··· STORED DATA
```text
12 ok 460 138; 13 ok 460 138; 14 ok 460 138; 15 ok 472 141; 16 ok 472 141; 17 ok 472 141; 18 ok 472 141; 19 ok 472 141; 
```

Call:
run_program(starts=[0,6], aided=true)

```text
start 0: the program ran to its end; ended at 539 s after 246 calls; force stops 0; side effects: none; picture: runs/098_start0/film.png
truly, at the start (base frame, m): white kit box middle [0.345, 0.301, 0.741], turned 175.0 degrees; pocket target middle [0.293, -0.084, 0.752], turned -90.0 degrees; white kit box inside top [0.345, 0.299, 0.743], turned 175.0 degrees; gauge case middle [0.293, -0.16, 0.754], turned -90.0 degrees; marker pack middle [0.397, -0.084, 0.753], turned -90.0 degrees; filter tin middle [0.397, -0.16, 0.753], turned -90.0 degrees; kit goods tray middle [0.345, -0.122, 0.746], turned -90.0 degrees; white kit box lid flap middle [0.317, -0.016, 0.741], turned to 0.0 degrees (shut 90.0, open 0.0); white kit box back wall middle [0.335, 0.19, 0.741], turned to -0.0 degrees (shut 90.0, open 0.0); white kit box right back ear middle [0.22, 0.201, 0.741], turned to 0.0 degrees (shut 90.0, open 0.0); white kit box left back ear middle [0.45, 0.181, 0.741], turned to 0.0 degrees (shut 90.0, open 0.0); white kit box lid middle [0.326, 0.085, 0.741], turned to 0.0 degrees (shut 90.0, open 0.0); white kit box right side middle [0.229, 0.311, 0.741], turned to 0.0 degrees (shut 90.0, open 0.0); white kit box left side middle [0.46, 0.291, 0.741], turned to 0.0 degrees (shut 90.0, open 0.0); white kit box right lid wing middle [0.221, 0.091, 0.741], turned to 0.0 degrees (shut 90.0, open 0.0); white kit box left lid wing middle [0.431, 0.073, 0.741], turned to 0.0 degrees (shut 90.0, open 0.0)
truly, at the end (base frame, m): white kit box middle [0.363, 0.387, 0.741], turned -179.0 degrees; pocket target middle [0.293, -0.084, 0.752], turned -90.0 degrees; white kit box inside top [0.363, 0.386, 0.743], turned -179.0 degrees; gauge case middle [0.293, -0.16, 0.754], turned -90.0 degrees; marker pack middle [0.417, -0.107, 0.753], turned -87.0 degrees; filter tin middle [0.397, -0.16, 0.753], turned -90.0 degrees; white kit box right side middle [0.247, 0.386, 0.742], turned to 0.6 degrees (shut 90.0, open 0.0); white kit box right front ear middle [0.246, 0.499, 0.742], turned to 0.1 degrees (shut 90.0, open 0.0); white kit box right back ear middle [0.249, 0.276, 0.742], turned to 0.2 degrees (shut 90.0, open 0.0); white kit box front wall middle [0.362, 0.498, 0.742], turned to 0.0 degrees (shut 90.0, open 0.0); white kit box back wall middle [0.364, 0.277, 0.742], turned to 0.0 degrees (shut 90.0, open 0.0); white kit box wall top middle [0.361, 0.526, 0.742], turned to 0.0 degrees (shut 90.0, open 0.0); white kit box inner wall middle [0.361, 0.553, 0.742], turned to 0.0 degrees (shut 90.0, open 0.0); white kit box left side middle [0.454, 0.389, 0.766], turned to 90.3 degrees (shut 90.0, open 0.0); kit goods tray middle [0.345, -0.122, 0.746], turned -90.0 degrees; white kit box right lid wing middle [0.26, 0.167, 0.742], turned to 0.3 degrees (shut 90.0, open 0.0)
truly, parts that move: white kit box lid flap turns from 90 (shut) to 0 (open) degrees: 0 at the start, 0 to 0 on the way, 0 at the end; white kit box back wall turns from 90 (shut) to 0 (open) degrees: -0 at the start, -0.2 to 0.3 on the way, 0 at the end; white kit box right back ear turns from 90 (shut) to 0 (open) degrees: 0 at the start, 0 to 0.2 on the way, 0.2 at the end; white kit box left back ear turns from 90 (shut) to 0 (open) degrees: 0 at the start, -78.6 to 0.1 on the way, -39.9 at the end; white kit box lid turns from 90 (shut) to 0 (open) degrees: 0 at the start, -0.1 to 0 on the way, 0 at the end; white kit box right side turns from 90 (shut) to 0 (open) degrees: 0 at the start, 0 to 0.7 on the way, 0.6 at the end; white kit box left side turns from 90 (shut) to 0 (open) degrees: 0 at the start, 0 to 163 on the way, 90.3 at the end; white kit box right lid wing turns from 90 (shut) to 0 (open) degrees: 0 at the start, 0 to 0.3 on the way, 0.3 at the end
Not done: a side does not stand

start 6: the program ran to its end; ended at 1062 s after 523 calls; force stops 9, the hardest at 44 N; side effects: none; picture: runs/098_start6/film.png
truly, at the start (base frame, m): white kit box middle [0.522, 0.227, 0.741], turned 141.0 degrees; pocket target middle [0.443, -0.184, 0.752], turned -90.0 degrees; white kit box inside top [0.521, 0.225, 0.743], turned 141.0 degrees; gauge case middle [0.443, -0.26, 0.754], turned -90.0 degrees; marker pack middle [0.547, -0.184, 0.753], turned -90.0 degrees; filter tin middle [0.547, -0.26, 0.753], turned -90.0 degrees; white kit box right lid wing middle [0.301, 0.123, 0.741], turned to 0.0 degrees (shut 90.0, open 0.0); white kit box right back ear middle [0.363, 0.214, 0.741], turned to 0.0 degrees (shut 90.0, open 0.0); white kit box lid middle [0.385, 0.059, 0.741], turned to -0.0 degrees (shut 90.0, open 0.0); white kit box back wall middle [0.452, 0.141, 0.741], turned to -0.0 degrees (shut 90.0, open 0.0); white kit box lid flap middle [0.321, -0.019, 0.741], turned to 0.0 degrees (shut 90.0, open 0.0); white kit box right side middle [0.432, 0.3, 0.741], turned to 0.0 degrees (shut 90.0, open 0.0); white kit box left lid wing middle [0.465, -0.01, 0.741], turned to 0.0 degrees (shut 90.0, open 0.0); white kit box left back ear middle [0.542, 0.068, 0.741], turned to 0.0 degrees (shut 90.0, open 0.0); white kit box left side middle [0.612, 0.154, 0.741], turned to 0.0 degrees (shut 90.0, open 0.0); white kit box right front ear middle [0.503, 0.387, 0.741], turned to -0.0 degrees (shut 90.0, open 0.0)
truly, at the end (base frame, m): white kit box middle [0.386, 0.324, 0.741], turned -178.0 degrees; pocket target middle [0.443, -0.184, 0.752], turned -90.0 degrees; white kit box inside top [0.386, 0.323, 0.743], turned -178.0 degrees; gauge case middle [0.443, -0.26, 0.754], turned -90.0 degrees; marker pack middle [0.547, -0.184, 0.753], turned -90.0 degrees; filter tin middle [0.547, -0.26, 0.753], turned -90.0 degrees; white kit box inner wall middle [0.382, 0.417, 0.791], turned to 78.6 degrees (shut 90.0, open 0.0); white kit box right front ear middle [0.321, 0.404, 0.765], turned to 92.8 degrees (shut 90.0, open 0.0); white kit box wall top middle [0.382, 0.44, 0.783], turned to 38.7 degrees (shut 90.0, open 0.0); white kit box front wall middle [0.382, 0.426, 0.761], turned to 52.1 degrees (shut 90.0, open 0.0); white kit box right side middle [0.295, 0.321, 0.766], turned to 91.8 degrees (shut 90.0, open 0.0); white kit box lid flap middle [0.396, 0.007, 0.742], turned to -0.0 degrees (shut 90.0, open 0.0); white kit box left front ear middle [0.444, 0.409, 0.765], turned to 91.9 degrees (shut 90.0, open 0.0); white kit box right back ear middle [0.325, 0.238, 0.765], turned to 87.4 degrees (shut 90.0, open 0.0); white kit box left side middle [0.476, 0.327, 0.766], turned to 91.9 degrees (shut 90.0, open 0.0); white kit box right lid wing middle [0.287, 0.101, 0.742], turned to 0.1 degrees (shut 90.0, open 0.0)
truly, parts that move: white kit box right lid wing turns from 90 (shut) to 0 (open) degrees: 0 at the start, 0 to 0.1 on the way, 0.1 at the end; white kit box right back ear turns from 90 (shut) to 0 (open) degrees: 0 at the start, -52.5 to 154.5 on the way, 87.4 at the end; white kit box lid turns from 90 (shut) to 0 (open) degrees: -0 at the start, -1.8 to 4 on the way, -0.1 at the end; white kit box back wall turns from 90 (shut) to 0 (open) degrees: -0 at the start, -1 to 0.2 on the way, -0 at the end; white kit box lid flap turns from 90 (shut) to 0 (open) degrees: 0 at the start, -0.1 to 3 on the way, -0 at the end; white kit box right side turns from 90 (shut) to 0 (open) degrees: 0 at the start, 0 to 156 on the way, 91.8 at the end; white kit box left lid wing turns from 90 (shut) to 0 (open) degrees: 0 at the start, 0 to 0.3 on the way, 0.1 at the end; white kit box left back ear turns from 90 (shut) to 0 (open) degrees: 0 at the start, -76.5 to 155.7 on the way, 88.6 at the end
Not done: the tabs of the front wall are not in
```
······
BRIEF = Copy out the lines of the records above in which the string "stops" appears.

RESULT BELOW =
start 0: the program ran to its end; ended at 539 s after 246 calls; force stops 0; side effects: none; picture: runs/098_start0/film.png
start 6: the program ran to its end; ended at 1062 s after 523 calls; force stops 9, the hardest at 44 N; side effects: none; picture: runs/098_start6/film.png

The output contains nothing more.